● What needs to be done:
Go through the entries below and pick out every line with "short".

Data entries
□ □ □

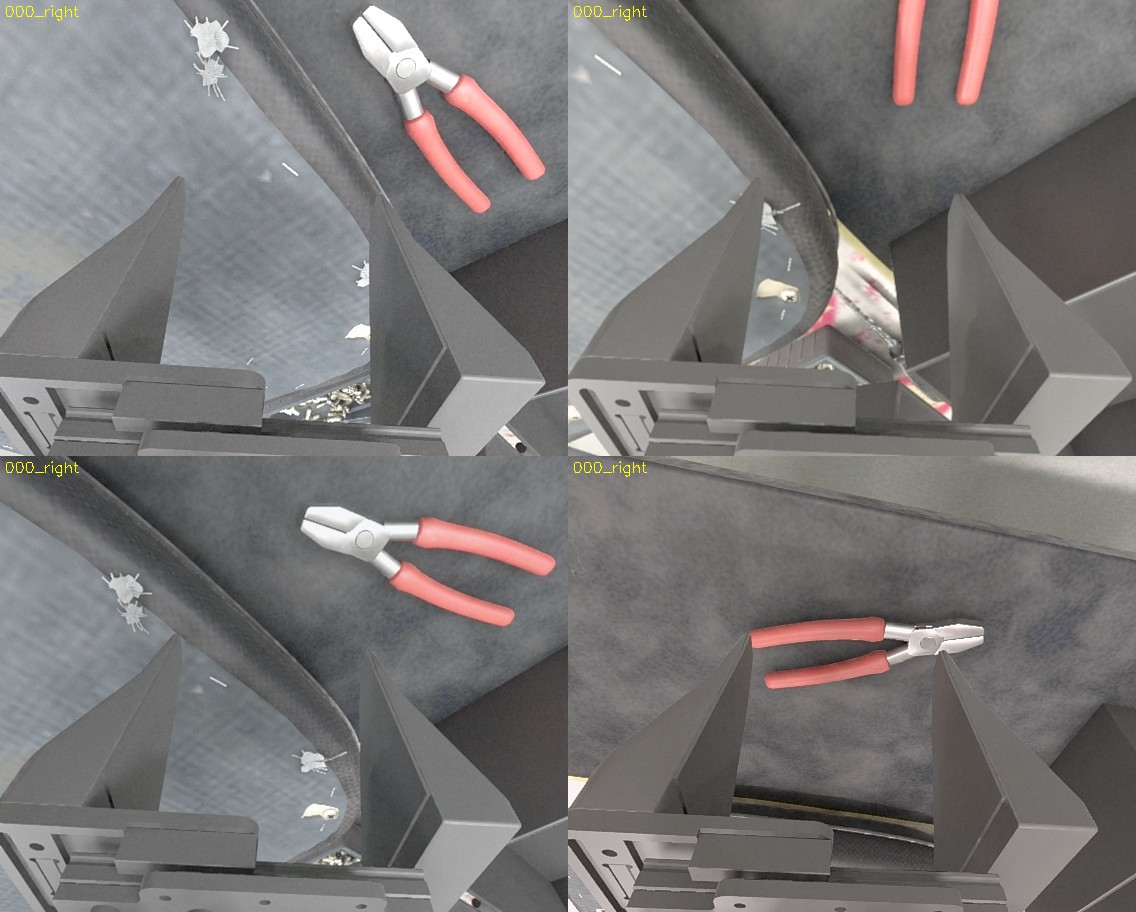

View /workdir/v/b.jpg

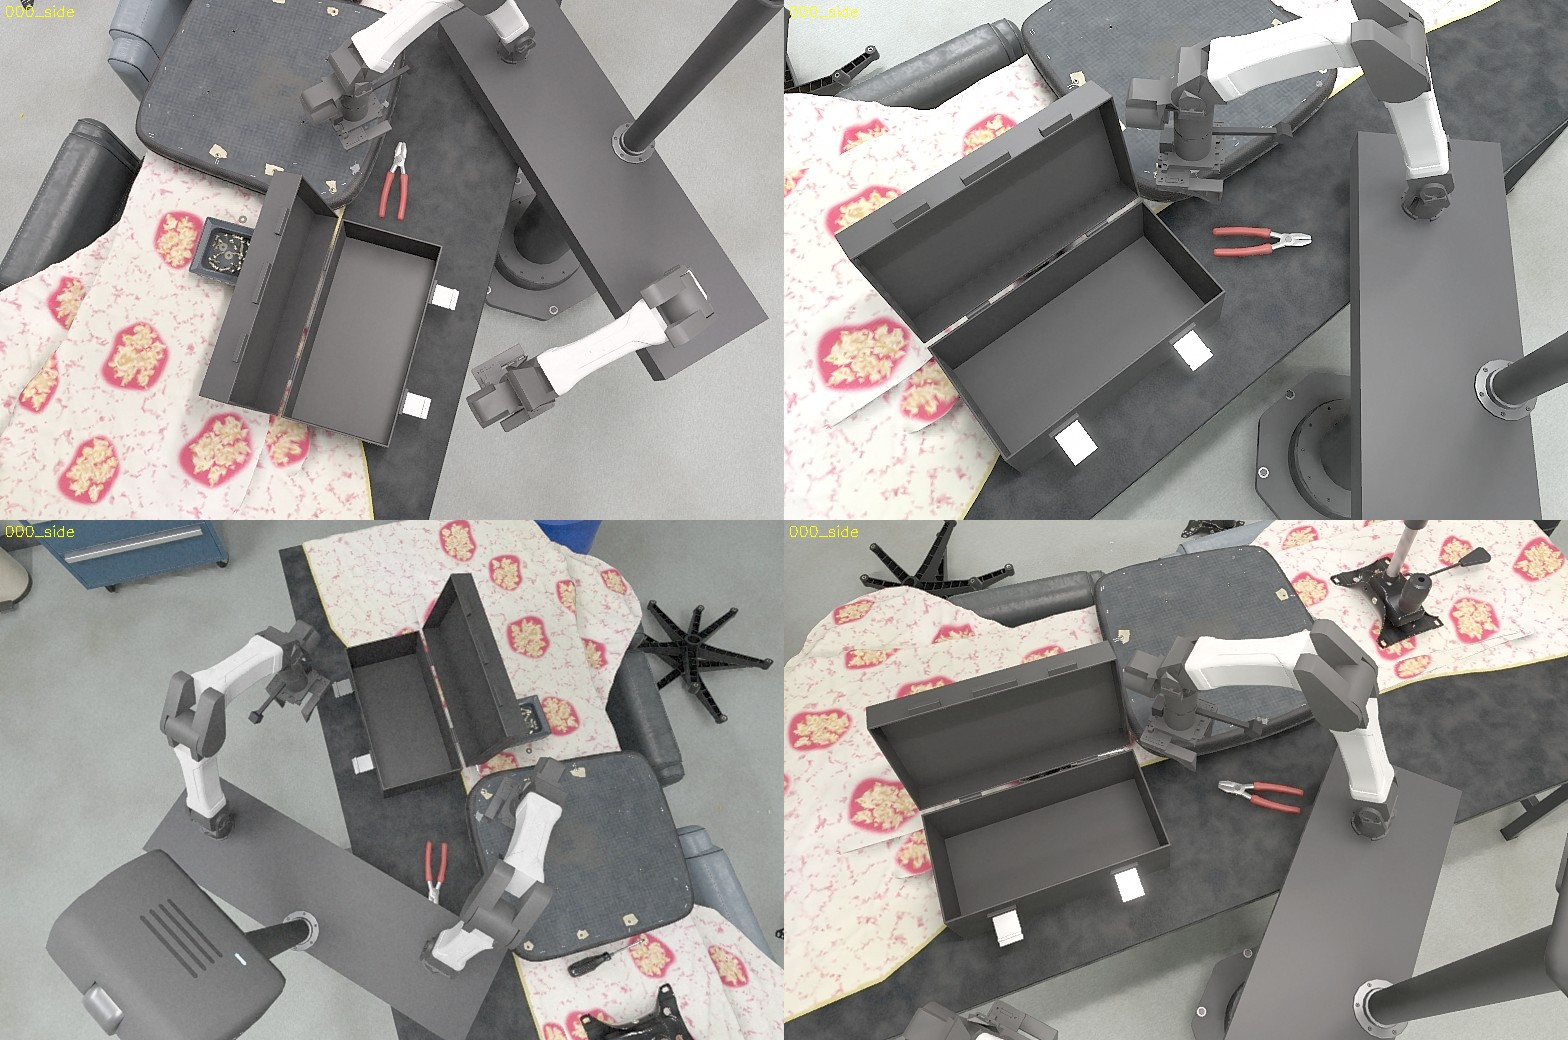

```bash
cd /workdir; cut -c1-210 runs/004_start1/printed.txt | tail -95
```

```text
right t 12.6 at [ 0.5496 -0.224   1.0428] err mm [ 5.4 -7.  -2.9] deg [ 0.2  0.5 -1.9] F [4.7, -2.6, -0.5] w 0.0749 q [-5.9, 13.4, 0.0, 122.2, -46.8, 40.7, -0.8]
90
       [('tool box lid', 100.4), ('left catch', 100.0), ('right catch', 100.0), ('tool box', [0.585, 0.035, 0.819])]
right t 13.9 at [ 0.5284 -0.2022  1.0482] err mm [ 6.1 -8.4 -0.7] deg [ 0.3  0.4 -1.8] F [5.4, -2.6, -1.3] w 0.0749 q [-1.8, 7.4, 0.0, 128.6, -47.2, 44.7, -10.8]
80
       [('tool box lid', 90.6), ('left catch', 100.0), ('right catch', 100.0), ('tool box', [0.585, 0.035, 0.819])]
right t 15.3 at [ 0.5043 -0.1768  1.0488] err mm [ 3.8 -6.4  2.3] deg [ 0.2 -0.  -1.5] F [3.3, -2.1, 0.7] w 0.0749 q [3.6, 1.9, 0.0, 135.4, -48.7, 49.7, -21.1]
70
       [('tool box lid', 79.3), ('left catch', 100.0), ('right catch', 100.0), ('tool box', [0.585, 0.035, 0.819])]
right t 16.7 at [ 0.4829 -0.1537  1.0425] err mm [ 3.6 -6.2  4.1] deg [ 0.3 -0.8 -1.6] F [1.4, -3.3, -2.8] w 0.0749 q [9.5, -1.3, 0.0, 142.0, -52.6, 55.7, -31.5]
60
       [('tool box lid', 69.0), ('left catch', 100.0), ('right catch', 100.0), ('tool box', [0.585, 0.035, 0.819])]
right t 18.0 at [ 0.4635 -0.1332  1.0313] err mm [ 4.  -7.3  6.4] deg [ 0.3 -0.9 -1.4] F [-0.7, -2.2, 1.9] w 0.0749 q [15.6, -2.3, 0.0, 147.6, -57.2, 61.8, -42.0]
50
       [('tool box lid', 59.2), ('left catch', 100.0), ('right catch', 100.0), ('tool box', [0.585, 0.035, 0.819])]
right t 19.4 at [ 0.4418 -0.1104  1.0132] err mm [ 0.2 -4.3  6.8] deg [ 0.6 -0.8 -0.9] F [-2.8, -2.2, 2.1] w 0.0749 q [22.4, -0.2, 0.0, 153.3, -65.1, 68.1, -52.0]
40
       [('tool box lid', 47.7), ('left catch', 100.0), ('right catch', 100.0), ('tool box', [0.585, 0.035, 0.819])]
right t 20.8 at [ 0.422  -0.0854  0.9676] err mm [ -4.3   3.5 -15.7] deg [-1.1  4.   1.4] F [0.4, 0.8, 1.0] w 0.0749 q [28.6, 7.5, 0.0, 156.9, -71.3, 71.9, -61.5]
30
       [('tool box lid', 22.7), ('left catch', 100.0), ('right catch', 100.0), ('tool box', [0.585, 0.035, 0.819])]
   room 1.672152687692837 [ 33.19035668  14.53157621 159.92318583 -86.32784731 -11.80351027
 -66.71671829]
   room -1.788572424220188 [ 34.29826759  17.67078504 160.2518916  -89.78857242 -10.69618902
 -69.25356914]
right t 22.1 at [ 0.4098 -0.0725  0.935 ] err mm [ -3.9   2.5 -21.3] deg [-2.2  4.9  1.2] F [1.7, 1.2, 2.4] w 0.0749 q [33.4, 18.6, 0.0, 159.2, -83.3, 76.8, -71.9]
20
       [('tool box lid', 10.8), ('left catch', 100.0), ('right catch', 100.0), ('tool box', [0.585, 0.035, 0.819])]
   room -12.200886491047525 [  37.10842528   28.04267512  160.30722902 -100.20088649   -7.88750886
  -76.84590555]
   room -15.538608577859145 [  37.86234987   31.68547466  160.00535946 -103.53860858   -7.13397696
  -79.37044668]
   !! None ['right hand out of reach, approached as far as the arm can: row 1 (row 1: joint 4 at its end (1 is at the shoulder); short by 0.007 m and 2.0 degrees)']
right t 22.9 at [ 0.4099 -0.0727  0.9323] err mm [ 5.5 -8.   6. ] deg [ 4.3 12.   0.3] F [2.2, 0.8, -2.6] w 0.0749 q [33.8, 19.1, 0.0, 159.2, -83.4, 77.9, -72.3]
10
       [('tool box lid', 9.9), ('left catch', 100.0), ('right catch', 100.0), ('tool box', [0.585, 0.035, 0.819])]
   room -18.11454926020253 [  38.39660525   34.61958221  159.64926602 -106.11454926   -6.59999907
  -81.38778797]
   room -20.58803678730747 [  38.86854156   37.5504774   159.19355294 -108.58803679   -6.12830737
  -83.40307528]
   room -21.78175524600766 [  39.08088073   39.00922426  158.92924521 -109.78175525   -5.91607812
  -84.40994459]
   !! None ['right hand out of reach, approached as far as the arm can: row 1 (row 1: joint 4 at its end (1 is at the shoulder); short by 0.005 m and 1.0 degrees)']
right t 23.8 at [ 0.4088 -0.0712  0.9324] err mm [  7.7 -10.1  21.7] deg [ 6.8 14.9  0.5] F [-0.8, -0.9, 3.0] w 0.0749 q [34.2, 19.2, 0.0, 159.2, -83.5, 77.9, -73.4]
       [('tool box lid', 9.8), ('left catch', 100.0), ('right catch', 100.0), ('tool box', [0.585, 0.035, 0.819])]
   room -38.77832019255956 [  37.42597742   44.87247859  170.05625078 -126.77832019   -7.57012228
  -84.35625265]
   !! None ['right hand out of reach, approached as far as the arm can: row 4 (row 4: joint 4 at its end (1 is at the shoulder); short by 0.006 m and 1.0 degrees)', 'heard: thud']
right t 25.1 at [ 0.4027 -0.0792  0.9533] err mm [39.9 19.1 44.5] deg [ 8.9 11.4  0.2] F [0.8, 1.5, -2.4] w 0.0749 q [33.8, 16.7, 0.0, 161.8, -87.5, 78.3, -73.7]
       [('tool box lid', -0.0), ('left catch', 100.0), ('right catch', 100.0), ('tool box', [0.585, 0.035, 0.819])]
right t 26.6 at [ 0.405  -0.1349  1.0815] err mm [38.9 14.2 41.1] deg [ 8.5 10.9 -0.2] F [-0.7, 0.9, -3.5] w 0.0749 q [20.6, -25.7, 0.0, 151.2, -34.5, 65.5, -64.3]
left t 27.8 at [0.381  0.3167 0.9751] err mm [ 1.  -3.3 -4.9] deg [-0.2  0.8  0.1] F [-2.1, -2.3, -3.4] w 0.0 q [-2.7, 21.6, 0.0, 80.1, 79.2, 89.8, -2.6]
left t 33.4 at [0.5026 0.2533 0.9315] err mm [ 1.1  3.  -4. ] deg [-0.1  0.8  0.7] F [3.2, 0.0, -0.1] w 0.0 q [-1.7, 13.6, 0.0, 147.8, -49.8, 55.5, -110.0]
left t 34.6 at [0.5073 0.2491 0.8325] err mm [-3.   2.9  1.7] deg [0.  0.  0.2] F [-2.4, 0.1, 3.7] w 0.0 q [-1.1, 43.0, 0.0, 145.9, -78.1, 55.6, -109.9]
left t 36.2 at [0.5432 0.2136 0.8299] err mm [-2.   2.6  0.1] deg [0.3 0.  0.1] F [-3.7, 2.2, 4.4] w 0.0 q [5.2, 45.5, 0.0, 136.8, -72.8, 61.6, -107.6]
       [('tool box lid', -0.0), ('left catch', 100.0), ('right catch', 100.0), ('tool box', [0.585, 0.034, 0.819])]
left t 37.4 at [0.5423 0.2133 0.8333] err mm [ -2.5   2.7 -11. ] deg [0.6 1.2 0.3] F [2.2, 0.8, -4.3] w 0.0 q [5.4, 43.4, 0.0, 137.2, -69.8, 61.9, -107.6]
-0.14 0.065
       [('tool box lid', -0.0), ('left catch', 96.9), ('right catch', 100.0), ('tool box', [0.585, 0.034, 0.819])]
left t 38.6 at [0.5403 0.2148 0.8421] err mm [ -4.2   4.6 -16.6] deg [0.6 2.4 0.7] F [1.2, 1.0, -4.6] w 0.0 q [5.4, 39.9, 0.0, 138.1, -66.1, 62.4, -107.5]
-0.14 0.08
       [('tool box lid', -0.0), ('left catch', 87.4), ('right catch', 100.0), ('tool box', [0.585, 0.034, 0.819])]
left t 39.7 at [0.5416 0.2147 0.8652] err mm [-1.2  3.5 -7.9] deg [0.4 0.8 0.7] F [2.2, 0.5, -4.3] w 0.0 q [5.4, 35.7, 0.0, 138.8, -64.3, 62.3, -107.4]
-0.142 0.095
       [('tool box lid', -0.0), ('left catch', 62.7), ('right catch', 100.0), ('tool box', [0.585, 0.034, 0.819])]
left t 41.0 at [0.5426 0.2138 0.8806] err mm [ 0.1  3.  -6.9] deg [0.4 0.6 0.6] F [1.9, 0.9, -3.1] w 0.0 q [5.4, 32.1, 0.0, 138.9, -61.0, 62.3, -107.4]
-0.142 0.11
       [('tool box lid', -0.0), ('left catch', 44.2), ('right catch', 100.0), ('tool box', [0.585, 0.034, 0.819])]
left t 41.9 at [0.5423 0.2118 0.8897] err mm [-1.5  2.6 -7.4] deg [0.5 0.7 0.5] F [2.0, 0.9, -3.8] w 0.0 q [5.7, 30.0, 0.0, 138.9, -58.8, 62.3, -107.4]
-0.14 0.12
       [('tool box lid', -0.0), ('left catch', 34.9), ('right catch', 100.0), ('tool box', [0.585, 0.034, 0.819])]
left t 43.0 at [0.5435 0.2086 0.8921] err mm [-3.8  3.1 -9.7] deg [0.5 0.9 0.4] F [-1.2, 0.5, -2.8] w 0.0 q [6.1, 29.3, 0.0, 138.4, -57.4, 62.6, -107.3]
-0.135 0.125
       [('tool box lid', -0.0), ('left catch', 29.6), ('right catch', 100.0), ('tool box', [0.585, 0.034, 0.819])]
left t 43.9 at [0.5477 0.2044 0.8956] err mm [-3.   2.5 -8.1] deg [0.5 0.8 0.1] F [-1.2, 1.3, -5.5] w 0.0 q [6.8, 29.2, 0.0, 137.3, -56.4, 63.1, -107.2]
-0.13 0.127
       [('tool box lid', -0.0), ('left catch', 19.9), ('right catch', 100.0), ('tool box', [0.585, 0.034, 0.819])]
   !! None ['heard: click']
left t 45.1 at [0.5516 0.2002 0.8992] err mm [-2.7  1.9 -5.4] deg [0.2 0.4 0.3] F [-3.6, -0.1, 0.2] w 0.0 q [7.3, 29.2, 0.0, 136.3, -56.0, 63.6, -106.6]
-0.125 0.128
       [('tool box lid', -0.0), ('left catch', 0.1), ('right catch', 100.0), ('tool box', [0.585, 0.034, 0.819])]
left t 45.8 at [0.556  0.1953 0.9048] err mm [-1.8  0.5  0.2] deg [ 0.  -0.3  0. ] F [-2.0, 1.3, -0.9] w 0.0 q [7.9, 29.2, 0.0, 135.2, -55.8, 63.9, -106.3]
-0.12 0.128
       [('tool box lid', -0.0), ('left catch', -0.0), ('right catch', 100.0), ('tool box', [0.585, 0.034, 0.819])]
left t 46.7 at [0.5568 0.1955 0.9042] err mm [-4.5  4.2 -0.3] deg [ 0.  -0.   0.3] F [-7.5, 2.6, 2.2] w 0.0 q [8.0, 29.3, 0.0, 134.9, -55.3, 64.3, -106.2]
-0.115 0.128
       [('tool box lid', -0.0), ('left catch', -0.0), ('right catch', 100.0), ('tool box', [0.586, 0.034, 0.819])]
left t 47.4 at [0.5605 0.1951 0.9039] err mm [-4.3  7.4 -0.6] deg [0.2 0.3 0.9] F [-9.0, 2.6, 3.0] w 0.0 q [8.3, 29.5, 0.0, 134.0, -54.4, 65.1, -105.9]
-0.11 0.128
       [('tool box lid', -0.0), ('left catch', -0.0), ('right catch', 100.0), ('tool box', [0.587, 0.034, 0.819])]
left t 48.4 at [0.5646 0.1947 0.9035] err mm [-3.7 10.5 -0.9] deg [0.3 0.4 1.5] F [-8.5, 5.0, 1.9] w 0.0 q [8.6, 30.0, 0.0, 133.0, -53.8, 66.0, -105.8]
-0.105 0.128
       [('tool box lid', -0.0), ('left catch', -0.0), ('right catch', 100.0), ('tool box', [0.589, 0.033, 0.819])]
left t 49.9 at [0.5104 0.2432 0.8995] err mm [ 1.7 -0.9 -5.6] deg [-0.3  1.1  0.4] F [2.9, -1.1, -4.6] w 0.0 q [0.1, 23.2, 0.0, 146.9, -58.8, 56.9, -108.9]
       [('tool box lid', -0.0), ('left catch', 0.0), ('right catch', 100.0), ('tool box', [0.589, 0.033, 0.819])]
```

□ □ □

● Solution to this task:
   !! None ['right hand out of reach, approached as far as the arm can: row 1 (row 1: joint 4 at its end (1 is at the shoulder); short by 0.007 m and 2.0 degrees)']
   !! None ['right hand out of reach, approached as far as the arm can: row 1 (row 1: joint 4 at its end (1 is at the shoulder); short by 0.005 m and 1.0 degrees)']
   !! None ['right hand out of reach, approached as far as the arm can: row 4 (row 4: joint 4 at its end (1 is at the shoulder); short by 0.006 m and 1.0 degrees)', 'heard: thud']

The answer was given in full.